Correct. Sentence was removed. In addition, we added to the end of that paragraph that “Importantly, the total impact of emitted flue gases requires even more detailed characterization of pollutants. E.g. gaseous emission constituents should be investigated in future studies more comprehensively, e.g. from secondary aerosol precursor point of view.”
Line 322-326: Several studies (e.g. Lepistö 2023 Environ Int) pointed out that ultrafine particles should receive more attention explaining health effects. If the particle size is shifted towards smaller ones, how does this fit to the conclusion about positive population health?
Good comment again. We added to the discussion that “ In general, the size of particles is important factor e.g. in lung deposition, and recent studies emphasize the role of smaller particles in potential health impacts caused by particulate pollutants (e.g. Lepistö et al. 2023).
Line 337-342: This paragraph is correct but lacks of novelty. Bag-house filters became popular in the 70s and can be considered as standard technology for power plant emission mitigation since the 90s. Therefore, I encourage the authors to compare the filtration efficiency to previous similar studies in a quantitative manner or discuss filtration efficiency for different loads as the flue gas velocity has an impact.
Our aim was not to highlight novelty of the observation but provide the viewpoint via discussion. We think the viewpoint is important, and we did not find similar observations to be quantitatively compared.
Line 343-350: In lines 319-323, there are only positive aspects discussed with respect to particle emissions, but here suddenly negative impacts on air quality by BC are addressed despite being irrelevant from the data presented in this study.
Good comment. However, we think that BC should be one quantity to be discussed. E.g. WHO have underlined its role and need to get more BC data.
Line 355-357: Whenever fresh particle emissions are filtered and subsequently compared to the secondary aerosol formation potential, the enhancement ratio turns out to be extraordinarily high suggesting air quality problems. However, the secondary aerosol formation has to be discussed on an EF-basis for a meaningful comparison. Following this, my conclusion would be that biomass combustion in a power plant generates orders of magnitude lower (primary and secondary) aerosol emission than small-scale (Ozgen 2014 Atmos Environ; Shen 2012 Environ Sci Tehcnol; Syc 2011 Environ Sci Technol; Aurell 2012 Environ Sci Technol), turning the enhancement ratio irrelevant.

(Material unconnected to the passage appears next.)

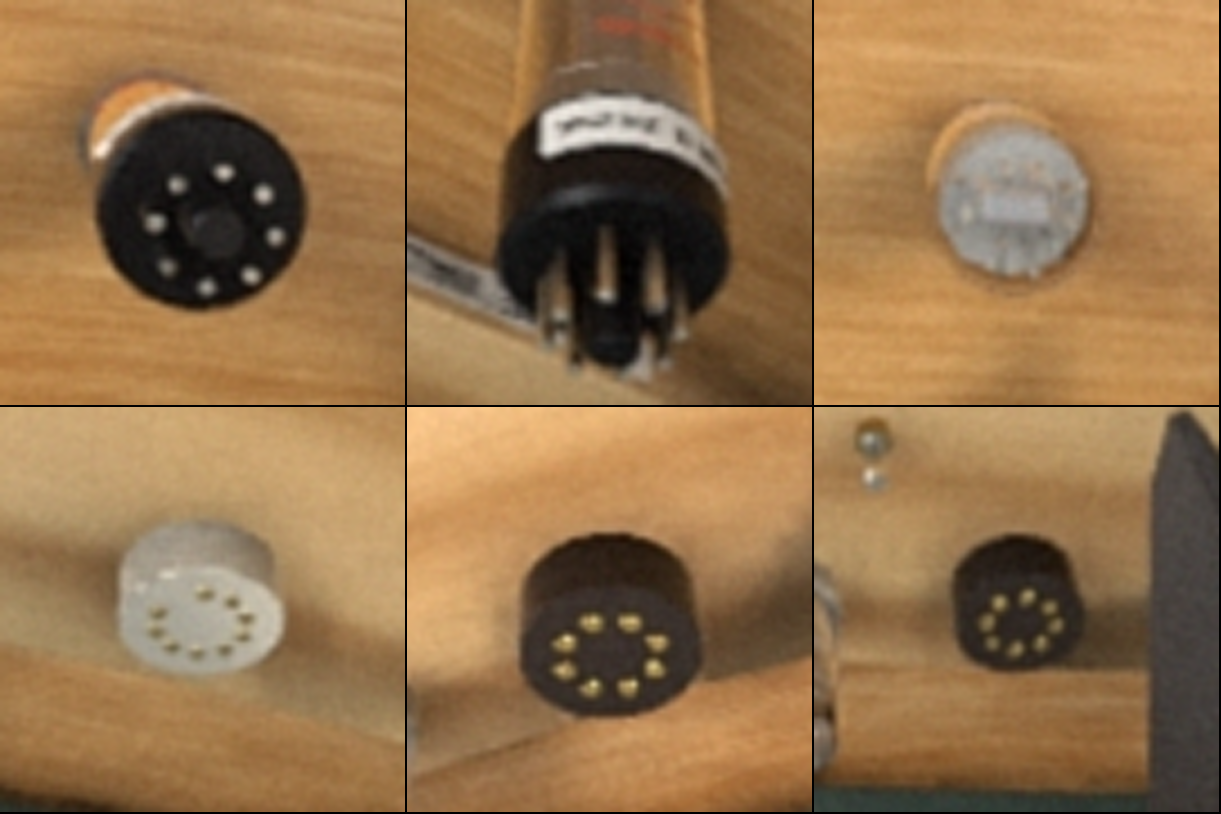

We wrote that “In our experiment, the absence of semi-volatile compounds before the BHF and low total hydrocarbon concentrations after the BHF were in line with the observation that the flue gas potential to cause SOA in the atmosphere was relatively low, when compared with the primary particle concentrations before the BHF, the SOA potential of small-scale wood combustion (Ihalainen et al. 2019; Hartikainen et al. 2020), or SOA potential of vehicle exhaust (Gordon et al. 2014; Timonen et al. 2017).” In that sense we are thinking similarly. However, we do not think that the enhancement factor is irrelevant: if somebody wants to find further potential emission reductions or air quality improvements, the enhancement factor indicates that the target could be the compounds that contributes to secondary aerosol.
Lien 363: Which secondary aerosol precursors may be formed during NOx removal? In biomass burning, air staging or flue gas recirculation (Steiner 2024 Renew Energy) is much more common compared to exhaust aftreatment like SCR.
SCR can contribute to ammonia emissions. Yes, SCR may be future technology in power plants, e.g. combined with other emission reduction techniques. We modified the sentence in discussion: “However, removal of NOx can generate other compounds that affect secondary aerosol emissions, such as ammonia.”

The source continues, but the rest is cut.